Le juge est saisi par simple requête de l’une des parties, ou par requête commune. Il statue après avoir entendu les parties ou celles-ci appelées.
La décision est mentionnée sur la minute et sur les expéditions du jugement. Elle est notifiée comme le jugement et donne ouverture aux mêmes voies de recours que celui-ci. »
En l’espèce, il est rappelé que le juge fixe souverainement le contenu et l’étendue de la mission de l’expert (Civ. 1, 26 novembre 1980, 79-13.870), de sorte qu’il arrête librement les termes de la mission qui lui est confiée, en rapport avec les prétentions des parties, sans être tenu de suivre les propositions qu’elles ont formulées.
Sous couvert d’une omission de statuer, l’ASL [G] [L] sollicite une extension de la mission d’expertise ordonnée, sans produire l’ordonnance de référé, ni même rappeler la mission prévue par la décision querellée.
Au demeurant, l’ASL [G] [L] n’explique pas en quoi le chef de mission sollicité serait utile, alors que le contrat de promotion immobilière est conclu à « prix convenu », de sorte qu’en cas de dépassement dudit prix, le promoteur en est personnellement débiteur, sauf faute du maître d’ouvrage qu’il appartient alors au promoteur de prouver.

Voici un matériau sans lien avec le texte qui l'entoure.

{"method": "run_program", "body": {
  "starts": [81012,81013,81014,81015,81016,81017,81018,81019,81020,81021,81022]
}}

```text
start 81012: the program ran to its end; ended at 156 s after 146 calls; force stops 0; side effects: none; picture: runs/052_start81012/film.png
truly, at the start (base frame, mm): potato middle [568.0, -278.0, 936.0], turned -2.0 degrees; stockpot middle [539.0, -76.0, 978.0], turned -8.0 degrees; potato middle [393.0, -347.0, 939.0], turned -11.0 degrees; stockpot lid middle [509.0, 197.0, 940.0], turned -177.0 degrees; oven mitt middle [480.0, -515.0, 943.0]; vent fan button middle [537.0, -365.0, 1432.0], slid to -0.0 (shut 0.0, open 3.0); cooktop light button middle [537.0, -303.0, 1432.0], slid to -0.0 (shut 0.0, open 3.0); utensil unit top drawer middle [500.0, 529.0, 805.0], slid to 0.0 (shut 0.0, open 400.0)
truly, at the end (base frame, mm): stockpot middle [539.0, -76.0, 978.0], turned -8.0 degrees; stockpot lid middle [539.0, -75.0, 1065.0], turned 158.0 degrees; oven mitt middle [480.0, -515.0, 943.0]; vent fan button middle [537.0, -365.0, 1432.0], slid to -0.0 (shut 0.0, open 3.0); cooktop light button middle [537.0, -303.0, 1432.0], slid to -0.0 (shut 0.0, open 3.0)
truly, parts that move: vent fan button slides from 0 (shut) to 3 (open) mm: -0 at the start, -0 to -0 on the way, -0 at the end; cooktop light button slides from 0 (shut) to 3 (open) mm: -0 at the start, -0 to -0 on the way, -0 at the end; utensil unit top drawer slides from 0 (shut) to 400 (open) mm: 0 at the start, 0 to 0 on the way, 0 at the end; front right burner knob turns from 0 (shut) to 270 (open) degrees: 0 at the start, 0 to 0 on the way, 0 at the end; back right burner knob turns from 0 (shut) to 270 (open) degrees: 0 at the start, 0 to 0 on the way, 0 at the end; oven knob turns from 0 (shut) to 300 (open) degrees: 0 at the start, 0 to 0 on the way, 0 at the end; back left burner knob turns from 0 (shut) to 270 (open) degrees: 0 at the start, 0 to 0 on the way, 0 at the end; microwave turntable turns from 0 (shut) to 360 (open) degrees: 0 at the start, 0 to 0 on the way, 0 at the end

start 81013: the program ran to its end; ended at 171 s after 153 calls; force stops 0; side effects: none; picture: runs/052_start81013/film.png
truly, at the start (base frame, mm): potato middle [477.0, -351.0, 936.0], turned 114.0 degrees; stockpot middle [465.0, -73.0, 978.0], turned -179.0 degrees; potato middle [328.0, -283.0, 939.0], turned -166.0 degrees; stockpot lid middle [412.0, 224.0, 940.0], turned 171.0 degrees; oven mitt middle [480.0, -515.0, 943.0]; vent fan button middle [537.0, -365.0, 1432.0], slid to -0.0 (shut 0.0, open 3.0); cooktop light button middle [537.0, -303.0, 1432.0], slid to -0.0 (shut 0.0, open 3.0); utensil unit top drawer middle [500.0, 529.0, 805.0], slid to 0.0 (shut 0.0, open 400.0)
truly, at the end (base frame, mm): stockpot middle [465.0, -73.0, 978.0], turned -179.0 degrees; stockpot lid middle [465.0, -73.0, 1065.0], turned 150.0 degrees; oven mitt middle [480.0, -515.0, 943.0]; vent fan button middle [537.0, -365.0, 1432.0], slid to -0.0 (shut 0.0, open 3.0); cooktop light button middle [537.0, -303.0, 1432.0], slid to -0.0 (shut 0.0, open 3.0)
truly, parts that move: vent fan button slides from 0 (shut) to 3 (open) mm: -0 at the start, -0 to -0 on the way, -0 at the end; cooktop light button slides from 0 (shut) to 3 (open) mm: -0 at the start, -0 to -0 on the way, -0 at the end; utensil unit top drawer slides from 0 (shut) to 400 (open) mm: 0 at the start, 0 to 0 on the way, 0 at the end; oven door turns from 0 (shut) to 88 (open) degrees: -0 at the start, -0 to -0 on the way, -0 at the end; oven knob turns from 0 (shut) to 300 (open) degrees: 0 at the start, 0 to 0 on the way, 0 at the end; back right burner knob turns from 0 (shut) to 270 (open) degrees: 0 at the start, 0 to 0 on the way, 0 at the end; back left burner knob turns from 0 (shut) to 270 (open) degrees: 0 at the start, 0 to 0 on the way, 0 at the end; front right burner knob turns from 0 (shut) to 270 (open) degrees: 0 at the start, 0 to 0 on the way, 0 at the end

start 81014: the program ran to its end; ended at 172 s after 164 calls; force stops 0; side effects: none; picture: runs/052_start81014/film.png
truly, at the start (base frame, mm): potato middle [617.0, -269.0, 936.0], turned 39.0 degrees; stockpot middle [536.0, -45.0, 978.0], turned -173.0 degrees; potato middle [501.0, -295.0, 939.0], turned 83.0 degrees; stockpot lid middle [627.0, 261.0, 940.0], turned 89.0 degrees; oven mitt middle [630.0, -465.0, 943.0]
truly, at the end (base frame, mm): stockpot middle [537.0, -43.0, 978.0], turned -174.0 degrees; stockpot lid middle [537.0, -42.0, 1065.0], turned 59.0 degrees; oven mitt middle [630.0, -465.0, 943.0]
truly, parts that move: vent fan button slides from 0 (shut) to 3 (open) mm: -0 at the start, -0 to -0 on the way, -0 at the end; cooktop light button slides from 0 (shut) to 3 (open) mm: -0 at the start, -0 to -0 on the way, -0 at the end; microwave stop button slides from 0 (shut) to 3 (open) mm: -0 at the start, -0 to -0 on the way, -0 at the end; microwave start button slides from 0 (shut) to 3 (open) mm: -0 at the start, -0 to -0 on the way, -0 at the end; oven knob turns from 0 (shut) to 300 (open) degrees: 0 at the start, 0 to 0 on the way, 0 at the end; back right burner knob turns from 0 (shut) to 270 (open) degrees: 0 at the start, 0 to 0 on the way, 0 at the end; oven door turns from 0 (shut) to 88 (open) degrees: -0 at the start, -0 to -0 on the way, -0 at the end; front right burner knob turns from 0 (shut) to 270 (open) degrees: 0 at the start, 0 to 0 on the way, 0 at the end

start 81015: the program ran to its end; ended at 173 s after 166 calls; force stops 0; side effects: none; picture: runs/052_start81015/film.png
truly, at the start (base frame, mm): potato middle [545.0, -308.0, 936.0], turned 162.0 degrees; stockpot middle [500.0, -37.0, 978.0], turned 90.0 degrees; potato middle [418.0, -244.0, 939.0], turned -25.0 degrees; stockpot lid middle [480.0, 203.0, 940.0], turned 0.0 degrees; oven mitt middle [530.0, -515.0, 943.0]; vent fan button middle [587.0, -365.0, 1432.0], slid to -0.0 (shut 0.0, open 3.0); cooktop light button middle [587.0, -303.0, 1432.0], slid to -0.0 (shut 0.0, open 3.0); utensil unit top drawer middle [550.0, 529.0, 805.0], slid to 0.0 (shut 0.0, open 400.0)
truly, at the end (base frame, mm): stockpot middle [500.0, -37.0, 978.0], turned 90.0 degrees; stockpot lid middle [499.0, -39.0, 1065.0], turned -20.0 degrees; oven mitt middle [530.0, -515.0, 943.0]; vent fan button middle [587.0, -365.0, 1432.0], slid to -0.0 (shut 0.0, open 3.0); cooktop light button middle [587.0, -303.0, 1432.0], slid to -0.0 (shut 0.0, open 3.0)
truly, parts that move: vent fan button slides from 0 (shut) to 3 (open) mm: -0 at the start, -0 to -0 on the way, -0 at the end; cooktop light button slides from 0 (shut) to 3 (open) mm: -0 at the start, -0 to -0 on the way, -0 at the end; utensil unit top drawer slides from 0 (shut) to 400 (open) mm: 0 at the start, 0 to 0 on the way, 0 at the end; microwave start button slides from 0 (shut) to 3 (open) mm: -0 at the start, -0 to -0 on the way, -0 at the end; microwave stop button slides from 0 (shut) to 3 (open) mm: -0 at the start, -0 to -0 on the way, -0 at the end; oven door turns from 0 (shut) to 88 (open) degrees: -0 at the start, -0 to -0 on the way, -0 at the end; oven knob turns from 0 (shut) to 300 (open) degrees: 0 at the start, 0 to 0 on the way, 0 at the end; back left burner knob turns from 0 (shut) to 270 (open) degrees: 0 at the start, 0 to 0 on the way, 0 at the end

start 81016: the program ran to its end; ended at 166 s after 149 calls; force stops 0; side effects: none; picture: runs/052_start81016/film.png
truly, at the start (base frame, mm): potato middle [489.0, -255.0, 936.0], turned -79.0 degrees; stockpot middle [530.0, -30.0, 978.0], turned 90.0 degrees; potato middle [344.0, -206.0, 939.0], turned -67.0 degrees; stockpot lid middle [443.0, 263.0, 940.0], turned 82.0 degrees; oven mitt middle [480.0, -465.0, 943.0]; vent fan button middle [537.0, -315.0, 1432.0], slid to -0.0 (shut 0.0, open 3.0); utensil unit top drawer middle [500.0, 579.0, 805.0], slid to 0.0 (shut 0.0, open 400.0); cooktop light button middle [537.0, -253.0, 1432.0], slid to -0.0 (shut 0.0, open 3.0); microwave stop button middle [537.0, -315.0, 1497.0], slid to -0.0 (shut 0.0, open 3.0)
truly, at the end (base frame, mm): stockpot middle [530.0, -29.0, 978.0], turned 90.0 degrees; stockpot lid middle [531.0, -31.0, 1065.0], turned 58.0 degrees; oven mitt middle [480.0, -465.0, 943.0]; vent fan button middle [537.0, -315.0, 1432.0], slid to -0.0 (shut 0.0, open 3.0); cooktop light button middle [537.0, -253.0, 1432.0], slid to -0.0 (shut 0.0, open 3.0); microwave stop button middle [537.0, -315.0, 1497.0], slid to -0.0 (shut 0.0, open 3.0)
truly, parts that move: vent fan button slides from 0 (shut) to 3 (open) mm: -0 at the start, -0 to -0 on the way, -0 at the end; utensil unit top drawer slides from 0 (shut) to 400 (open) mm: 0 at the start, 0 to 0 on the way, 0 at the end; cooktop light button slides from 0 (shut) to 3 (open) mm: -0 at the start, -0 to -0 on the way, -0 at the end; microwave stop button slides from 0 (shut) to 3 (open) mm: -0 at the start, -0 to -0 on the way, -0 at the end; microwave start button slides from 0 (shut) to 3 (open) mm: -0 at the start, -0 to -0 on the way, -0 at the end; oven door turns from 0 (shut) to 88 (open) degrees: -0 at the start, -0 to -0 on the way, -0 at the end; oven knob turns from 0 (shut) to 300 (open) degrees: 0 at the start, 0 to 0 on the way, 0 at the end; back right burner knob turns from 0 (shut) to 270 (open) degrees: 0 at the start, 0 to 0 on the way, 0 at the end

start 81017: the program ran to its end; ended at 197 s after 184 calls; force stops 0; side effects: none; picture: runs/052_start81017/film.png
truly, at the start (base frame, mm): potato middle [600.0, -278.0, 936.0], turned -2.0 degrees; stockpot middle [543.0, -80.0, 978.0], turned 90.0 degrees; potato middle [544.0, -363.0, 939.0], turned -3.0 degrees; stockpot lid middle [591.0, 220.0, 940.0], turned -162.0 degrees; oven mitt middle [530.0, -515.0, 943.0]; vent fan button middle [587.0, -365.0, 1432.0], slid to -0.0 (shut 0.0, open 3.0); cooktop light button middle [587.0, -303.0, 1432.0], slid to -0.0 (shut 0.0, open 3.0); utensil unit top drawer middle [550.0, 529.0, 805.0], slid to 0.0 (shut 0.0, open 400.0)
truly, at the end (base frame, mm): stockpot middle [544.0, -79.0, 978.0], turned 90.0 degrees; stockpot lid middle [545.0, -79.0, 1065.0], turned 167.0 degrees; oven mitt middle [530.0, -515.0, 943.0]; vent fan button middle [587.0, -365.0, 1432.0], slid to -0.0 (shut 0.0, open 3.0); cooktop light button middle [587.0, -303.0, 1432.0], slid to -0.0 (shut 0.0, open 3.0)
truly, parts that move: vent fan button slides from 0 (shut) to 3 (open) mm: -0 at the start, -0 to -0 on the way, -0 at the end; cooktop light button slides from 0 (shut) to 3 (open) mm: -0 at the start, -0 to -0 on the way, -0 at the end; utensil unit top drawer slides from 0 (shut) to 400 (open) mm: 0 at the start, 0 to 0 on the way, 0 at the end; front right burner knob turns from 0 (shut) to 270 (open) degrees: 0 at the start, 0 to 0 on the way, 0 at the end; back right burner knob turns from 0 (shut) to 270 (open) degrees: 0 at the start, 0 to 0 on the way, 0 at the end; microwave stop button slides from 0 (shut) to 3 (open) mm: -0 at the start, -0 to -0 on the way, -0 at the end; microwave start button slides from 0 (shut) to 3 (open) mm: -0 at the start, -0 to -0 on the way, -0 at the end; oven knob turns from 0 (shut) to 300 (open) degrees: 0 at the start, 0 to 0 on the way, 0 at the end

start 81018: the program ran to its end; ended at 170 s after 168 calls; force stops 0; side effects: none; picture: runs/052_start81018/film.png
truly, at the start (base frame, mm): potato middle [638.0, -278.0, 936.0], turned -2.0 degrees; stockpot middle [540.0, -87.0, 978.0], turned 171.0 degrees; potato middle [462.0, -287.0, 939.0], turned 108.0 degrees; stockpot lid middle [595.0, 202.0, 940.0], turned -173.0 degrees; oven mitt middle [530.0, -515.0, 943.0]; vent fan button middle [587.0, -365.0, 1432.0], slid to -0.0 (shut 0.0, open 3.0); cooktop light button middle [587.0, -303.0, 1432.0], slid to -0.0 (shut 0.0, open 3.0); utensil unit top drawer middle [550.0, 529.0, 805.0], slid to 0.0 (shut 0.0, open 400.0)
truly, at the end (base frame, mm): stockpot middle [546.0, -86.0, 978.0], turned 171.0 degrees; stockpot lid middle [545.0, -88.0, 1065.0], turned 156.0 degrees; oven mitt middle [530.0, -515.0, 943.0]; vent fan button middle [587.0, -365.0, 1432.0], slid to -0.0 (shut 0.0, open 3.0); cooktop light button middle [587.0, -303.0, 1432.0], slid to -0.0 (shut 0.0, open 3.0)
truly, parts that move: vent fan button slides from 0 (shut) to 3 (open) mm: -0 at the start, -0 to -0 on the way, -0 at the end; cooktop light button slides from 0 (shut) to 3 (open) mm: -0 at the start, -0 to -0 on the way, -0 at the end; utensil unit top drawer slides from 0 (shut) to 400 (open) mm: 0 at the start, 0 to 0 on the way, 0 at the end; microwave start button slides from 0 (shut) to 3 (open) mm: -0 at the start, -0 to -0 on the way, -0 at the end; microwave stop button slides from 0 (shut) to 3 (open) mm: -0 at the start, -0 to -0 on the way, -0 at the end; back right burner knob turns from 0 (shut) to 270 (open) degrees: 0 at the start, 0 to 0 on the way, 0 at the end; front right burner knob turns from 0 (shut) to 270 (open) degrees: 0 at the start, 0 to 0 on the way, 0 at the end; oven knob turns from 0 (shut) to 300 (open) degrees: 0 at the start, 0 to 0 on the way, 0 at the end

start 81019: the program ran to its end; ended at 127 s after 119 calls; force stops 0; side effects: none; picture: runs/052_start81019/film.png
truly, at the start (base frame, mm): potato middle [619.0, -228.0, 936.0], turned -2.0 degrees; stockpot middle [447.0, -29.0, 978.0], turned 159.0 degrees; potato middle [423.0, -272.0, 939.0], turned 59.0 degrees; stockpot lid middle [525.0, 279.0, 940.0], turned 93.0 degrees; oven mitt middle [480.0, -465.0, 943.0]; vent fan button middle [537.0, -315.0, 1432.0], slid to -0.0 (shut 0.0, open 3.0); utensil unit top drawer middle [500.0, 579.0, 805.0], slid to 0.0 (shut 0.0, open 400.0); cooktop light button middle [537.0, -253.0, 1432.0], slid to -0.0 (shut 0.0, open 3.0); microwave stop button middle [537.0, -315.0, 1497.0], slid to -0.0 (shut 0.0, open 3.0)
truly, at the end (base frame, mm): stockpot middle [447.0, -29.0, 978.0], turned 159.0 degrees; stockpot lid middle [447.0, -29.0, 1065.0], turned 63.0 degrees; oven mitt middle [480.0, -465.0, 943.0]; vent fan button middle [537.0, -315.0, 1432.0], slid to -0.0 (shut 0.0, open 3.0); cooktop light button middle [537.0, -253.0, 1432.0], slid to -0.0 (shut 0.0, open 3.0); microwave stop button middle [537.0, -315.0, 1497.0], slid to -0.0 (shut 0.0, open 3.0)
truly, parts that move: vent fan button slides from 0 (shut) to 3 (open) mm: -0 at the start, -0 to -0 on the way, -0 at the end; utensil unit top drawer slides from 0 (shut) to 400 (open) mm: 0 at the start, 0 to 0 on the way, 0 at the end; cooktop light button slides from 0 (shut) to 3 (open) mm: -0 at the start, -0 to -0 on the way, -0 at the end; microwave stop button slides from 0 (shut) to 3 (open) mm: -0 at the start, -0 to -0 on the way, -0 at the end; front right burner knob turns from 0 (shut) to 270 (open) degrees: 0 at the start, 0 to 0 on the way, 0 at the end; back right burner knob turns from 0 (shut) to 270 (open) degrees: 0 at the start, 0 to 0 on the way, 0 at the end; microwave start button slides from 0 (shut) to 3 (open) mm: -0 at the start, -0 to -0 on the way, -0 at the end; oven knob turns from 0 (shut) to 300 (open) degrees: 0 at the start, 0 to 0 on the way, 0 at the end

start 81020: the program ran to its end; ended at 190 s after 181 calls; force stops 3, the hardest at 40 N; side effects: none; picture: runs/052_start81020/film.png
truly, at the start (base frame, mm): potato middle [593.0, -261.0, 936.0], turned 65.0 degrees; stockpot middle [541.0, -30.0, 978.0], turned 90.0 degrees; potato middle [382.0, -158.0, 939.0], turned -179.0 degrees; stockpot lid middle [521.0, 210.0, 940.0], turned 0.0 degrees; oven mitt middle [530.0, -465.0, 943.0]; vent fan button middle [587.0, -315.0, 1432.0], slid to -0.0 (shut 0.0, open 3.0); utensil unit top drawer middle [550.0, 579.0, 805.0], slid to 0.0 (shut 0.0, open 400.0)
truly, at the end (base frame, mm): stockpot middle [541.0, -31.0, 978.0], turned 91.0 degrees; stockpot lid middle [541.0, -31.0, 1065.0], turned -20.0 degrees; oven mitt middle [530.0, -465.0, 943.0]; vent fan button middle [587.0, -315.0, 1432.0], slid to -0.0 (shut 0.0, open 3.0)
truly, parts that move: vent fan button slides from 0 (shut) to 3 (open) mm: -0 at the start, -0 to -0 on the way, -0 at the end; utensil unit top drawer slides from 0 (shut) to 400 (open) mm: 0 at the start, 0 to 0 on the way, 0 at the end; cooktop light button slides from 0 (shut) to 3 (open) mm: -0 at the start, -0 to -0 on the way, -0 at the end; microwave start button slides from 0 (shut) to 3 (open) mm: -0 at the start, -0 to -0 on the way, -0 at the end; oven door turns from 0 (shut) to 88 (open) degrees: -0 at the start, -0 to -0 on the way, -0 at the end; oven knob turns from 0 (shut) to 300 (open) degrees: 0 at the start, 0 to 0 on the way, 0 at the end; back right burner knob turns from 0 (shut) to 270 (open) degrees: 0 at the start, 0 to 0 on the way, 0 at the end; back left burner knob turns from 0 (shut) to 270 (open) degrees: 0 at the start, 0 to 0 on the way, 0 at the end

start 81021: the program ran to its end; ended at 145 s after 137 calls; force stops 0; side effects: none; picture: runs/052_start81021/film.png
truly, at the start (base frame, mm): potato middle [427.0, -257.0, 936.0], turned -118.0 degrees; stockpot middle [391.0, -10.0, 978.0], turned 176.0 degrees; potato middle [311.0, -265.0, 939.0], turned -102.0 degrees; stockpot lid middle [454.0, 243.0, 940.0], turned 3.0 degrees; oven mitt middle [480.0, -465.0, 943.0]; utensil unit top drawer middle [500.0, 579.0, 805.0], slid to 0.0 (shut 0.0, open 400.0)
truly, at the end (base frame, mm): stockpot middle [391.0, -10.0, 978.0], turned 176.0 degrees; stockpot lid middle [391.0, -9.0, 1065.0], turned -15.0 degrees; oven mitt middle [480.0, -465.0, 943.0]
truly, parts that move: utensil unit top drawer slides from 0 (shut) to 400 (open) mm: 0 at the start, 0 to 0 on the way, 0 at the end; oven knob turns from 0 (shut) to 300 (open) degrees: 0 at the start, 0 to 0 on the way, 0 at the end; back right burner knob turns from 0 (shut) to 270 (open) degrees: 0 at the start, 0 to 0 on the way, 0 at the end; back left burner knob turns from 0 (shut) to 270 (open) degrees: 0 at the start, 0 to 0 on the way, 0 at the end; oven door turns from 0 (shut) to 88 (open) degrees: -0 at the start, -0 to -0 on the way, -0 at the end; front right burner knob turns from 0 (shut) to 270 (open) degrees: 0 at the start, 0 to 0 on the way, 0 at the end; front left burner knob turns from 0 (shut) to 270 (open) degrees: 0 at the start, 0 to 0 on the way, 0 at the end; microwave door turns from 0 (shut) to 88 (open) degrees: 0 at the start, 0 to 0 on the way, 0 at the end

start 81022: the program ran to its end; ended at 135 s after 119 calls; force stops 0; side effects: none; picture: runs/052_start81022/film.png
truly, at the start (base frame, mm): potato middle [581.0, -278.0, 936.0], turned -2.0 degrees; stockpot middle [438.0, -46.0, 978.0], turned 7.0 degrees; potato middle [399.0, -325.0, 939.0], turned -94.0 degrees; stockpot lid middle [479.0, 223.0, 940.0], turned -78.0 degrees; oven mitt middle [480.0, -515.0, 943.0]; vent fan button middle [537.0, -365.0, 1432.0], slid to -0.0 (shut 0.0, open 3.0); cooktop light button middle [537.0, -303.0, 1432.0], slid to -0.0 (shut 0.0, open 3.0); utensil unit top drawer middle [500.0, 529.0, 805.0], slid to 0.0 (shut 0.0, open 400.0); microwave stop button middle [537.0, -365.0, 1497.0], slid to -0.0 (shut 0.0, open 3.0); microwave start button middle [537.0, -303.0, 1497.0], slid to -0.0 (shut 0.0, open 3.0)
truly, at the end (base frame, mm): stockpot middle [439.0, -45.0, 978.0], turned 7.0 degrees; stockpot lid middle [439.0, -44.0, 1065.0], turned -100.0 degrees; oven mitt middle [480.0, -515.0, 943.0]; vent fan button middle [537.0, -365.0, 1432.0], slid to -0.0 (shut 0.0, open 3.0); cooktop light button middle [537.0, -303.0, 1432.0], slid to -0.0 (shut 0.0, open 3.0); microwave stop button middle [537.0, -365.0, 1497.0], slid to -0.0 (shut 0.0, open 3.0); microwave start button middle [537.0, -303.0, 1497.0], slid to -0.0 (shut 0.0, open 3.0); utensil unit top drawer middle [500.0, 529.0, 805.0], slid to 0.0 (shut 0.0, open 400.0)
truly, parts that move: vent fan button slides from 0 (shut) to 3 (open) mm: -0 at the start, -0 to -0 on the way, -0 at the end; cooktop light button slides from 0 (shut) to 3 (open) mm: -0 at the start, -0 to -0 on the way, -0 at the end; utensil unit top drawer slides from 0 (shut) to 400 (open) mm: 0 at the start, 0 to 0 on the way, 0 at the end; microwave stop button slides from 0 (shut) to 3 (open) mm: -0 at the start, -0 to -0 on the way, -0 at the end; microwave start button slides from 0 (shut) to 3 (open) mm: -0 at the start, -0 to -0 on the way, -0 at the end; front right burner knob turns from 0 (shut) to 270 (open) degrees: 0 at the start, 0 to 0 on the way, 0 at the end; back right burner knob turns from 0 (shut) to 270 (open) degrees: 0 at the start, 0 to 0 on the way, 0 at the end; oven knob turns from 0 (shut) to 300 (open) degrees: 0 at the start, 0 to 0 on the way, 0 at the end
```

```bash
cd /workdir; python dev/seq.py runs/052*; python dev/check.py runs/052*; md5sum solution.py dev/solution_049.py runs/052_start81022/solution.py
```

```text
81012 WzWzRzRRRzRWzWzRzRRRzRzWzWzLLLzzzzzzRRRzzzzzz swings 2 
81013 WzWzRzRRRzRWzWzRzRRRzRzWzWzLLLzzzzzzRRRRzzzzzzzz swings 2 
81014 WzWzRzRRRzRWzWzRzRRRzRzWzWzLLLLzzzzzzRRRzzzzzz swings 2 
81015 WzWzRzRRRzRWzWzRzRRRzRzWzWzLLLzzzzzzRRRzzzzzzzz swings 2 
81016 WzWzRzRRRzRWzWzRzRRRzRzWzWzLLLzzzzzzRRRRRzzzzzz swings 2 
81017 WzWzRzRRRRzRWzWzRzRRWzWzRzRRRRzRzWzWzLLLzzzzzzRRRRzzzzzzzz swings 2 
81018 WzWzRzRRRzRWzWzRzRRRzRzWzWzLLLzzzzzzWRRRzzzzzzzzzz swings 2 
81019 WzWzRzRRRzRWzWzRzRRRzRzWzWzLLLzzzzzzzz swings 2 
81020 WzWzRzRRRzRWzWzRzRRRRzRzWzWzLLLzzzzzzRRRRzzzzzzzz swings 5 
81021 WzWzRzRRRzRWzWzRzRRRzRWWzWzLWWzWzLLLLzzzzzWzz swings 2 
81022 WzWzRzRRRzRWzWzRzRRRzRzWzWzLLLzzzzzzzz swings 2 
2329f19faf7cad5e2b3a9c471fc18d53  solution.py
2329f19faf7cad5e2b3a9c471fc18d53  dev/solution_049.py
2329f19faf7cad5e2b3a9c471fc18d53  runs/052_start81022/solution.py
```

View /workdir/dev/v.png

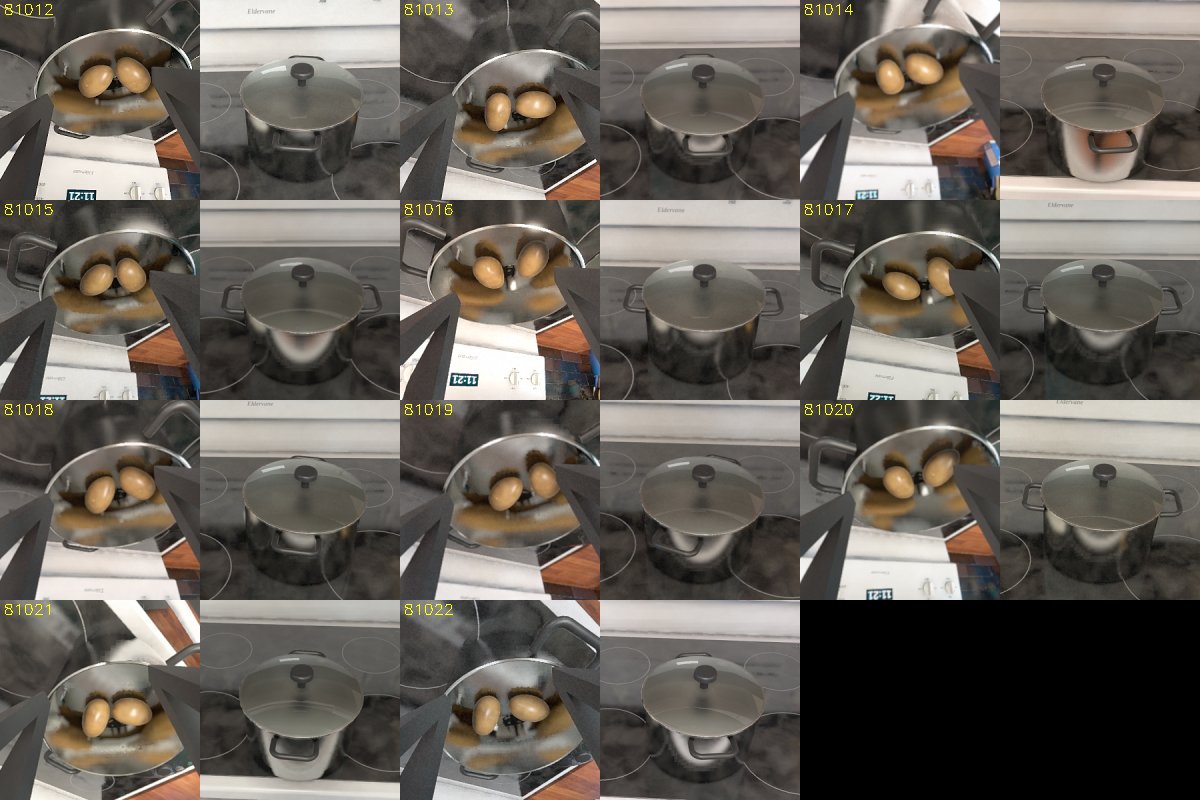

L’impéritie de l’ASL [G] [L] dans l’exercice de la présente demande impose de lui rappeler qu’une demande abusive est susceptible de donner lieu à une amende civile.
Par conséquent, il sera dit n’y avoir lieu à compléter l’ordonnance du 11 mars 2025.
PAR CES MOTIFS
Nous, juge des référés, statuant publiquement, par ordonnance provisoire rendue en premier ressort, contradictoire et mise à disposition au greffe,
DISONS n’y avoir lieu à compléter l’ordonnance de référé du 11 mars 2025 (RG 24/01564) ;
CONDAMNONS l’ASL [G] [L] aux entiers dépens ;
RAPPELONS que la présente décision est, de droit, exécutoire à titre provisoire.
Fait à [Localité 9], le 08 juillet 2025.